Mrs. Carpenter had been struck and moved, as well as her daughter, by the appearance of the figures in question, though, as she said, she had scarce seen more than one of them. But her thoughts were in a different channel.
When she got home, contrary to all her wont, Mrs. Carpenter sat down and put her head in her hands, instead of going to work. She said she was a little tired, which was very true; but the real reason was a depression and at the same time a perturbation of mind which would not let her work. She had been several times lately engaged with the thought, that it might be better, that it might be her duty, to make herself known to her sister. She felt that her strength lately had been decreasing; it had been with much difficulty that she accomplished her full tale of work; help, even a little, would be very grateful, and a friend for Rotha might be of the greatest importance. It was over with those thoughts. That one glimpse of her sister as she swept past, had shewn her the utter futility of such an appeal as she had thought of making. There was something in the whole air and style of the rich woman which convinced Mrs. Carpenter that she would not patiently hear of poor relations in her neighbourhood; and that help given, even if she gave it, would be so given that it would be easier to do without it than to accept it. She was thrown back upon herself; and the check and the disappointment shewed how much, secretly she had been staying herself upon this hope which had failed her.
She said nothing to her daughter, and Rotha never knew what that encounter had been. But a few days later, finding herself still not gaining strength, and catching at any thread of hope or help, Mrs. Carpenter took another long walk and delivered at its place of address the letter which her English guest had left her. She hardly expected ever to hear anything from it again; and in fact it was long before she did hear either of the letter or of its writer.
The months of winter went somewhat painfully along. Mrs. Carpenter's health did not mend, and the constant sewing became more and more difficult to bear. Mrs. Carpenter now more frequently went out with her work herself; leaving Rotha to make up the lost time by doing some of the plainer seams, for which she was quite competent.
CHAPTER IV.
A VISITER
One cold afternoon in the latter part of January, a stranger came to Mrs. Marble's door and begged for a few minutes' interview. He did not make it longer; but after a very brief conversation on religious matters, and giving her a tract or two, inquired if there was anybody else in the house?

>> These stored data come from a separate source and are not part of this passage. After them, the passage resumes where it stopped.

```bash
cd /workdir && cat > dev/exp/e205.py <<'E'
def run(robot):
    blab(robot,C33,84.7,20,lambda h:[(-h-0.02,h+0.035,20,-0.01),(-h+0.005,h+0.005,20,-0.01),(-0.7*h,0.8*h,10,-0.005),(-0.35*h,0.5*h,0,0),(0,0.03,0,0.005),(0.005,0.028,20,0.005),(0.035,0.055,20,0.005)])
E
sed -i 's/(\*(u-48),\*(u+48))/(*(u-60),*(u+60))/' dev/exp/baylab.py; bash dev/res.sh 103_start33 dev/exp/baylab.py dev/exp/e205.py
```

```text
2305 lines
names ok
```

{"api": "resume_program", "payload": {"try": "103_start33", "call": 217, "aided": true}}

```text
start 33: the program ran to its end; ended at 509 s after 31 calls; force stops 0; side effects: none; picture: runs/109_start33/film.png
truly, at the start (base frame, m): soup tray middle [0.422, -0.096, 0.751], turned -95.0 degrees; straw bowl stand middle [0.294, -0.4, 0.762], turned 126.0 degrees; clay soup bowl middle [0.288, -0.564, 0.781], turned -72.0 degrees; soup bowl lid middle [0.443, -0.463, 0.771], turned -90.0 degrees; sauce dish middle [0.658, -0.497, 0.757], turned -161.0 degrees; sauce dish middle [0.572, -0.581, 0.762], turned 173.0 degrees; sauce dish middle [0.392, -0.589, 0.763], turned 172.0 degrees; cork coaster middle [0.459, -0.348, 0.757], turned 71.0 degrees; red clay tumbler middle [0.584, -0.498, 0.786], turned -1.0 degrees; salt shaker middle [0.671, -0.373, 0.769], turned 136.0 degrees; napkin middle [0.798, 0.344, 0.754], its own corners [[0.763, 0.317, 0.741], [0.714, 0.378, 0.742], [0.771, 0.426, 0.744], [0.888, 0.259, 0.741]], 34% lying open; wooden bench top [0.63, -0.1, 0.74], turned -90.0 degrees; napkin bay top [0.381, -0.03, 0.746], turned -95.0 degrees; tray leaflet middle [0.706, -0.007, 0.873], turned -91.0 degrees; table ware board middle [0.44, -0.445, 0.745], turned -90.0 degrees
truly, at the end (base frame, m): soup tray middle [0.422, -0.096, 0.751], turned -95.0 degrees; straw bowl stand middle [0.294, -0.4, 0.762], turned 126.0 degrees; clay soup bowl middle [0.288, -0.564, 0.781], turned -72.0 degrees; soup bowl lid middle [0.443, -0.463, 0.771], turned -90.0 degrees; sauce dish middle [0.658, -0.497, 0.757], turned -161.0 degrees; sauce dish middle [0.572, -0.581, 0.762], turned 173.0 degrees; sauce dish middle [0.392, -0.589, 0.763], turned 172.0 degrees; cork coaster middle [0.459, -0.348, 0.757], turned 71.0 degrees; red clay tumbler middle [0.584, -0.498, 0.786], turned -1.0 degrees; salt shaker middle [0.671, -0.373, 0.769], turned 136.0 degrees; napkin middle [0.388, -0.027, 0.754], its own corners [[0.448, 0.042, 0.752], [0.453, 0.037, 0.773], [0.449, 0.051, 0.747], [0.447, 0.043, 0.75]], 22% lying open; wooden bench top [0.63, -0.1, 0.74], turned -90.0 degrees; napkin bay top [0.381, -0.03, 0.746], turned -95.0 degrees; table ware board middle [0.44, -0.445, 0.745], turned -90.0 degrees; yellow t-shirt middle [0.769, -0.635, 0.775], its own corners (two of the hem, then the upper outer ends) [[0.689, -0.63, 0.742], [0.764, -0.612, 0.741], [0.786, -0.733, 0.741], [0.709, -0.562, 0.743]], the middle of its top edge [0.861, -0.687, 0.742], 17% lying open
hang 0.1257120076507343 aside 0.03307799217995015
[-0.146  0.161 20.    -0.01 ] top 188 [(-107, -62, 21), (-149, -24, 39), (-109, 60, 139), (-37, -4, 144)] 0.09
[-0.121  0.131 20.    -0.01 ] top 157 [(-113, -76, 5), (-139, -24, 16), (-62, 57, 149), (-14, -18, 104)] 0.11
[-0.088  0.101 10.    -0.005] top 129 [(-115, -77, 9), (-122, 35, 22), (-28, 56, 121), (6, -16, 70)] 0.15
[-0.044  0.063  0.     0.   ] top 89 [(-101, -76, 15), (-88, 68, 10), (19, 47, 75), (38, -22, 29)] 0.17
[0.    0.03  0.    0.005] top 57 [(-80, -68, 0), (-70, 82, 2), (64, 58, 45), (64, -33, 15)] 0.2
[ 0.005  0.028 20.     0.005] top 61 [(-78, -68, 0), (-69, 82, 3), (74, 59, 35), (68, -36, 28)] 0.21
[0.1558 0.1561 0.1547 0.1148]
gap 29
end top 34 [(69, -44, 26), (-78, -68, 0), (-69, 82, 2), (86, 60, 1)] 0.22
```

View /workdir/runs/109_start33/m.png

"Lodgers," said Mrs. Marble. "They've got the second floor. A woman and a girl."
"What sort of people?"
"Well, I should say they were an uncommon sort. Your sort, I guess. Religious. I mean the mother is. I reckon the little one haint anything o' that kind about her."
"Then they pay their rent, I suppose?"
"As regular as clockwork. 'Taint always easy, I know; but it comes up to the day. I don't believe much in the sort o' religion that don't pay debts."
"Nor I; but sometimes, you know, the paying is not only difficult but impossible. Why is it difficult in this case?"